1. Whether or not it is a reasonable regulation, either as a part of the contract or as a rule of the telegraph company, for the telegraph company to exclude from free delivery of telegrams any portion of a city within its legal territorial limits beyond a designated distance from an office of the company in that city, yet, where the rule or regulation provides that the telegraph company will, as the sender’s agent, at his request, deliver the message for an extra charge for such service, and where the telegraph company accepts a message for transmission over its wires to a distant city and collects the charges therefor, directed to a person whose address is given as a designated house number on a designated street in that city, and the company, at the time of receiving the message, fails to inform the sender that it will not be delivered free, because the place to which it is directed is beyond the free-delivery limits prescribed by the company in the city to which the message is directed, and the company fails, after the message has been transmitted, to notify the sender that the message can not be delivered because the place to which it is directed is beyond the free-delivery -limits in the city to which it is directed, the company by such conduct is negligent and is thereby estopped from setting up the rule, *153whether as a reasonable regulation or as a contract right, absolving it from its negligence. Bryan v. Western Union Telegraph Co., 133 N. C. 603 (45 S. E. 938); Hood v. Western Union Telegraph Co., 135 N. C. 622 (47 S. E. 607) ; Lyles v. Western Union Telegraph Co., 77 S. C. 174 (57 S. E. 725, 12 L. R. A. (N. S.) 534) ; Western Union Telegraph Co. v. Kuykendall (Tex Civ. App.), 86 S. W. 61. This is true although the sender may know that the sendee’s address is more than a mile beyond tile office of the telegraph company in the city to which the message is directed. The Federal rule which prevents a waiver or'estoppel by a public-service corporation, where such waiver or estoppel operates to give a preference or to effect a discrimination, does not operate to prevent the corporation from becoming estopped, by reason of its own negligent conduct or bad faith, from asserting a contract right, or from relying upon a valid rule or regulation of the corporation, governing the conduct of its business.
Decided January 22, 1929.
Adhered to on rehearing, March 2, 1929.
2. This being a suit ex delicto by the sender of an interstate message, against the telegraph company, in which the petition prays for nominal damages for the failure by the defendant to deliver the message to the person to whom it was addressed, and, under the above rulings, the evidence authorizing a verdict for the plaintiff in nominal damages, the court erred in awarding a nonsuit. Western Union Telegraph Co. v. Petteway, 21 Ga. App. 725 (94 S. E. 1032); Wright v. Smith, 128 Ga. 432 (57 S. E. 684) ; Sparks Milling Co. v. Western Union Telegraph Co., 9 Ga. App. 728 (72 S. E. 179); Civil Code (1910), § 4502.

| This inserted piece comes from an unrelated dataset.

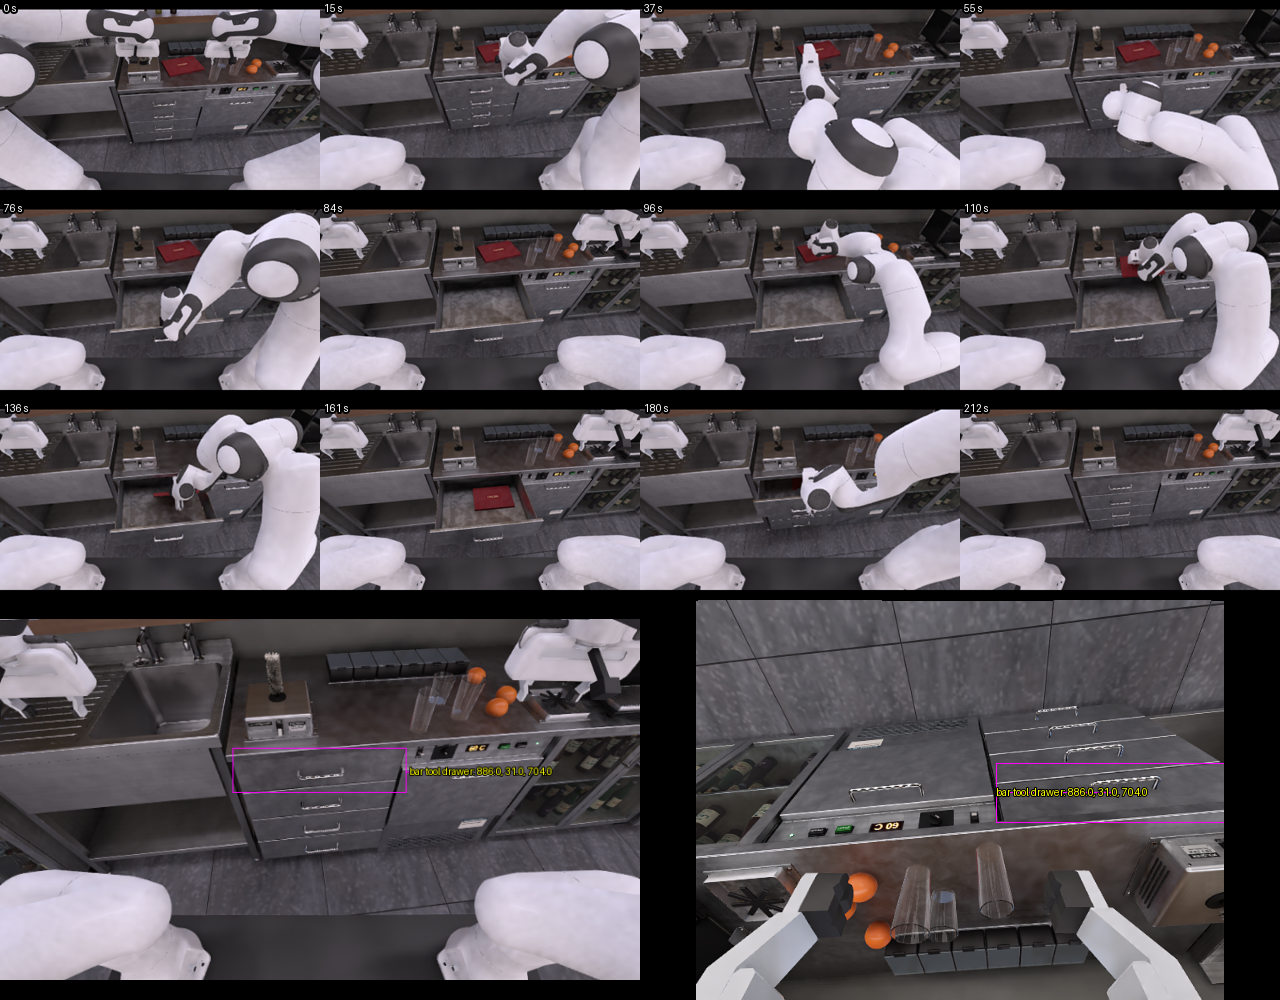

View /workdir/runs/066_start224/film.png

3 Whether the rule relieving the telegraph company from free delivery of telegraphic messages beyond certain territorial limits was a rule adopted by the interstate commerce commission is not a question presented here, since the evidence fails to disclose the promulgation of such rule by the commission. Robinson v. Baltimore &c. Railroad Co., 222 U. S. 506 (32 Sup. Ct. 114, 56 L. ed. 288) ; House v. Chicago &c. Railroad Co., 30 S. D. 321 (138 N. W. 809, Ann. Cas. 1915C, 1045) ; Thompson v. San Antonio &c. Railroad Co., 11 Texas Civ. App. 145 (32 S. W. 427) ; 23 C. J. 102.
Judgment reversed.
Jenkins, P. J., and Bell, J., concur.
*155Porter & Mebane, for plaintiff.
Graham Wright, Howell, Heyman & Bolding, for defendant.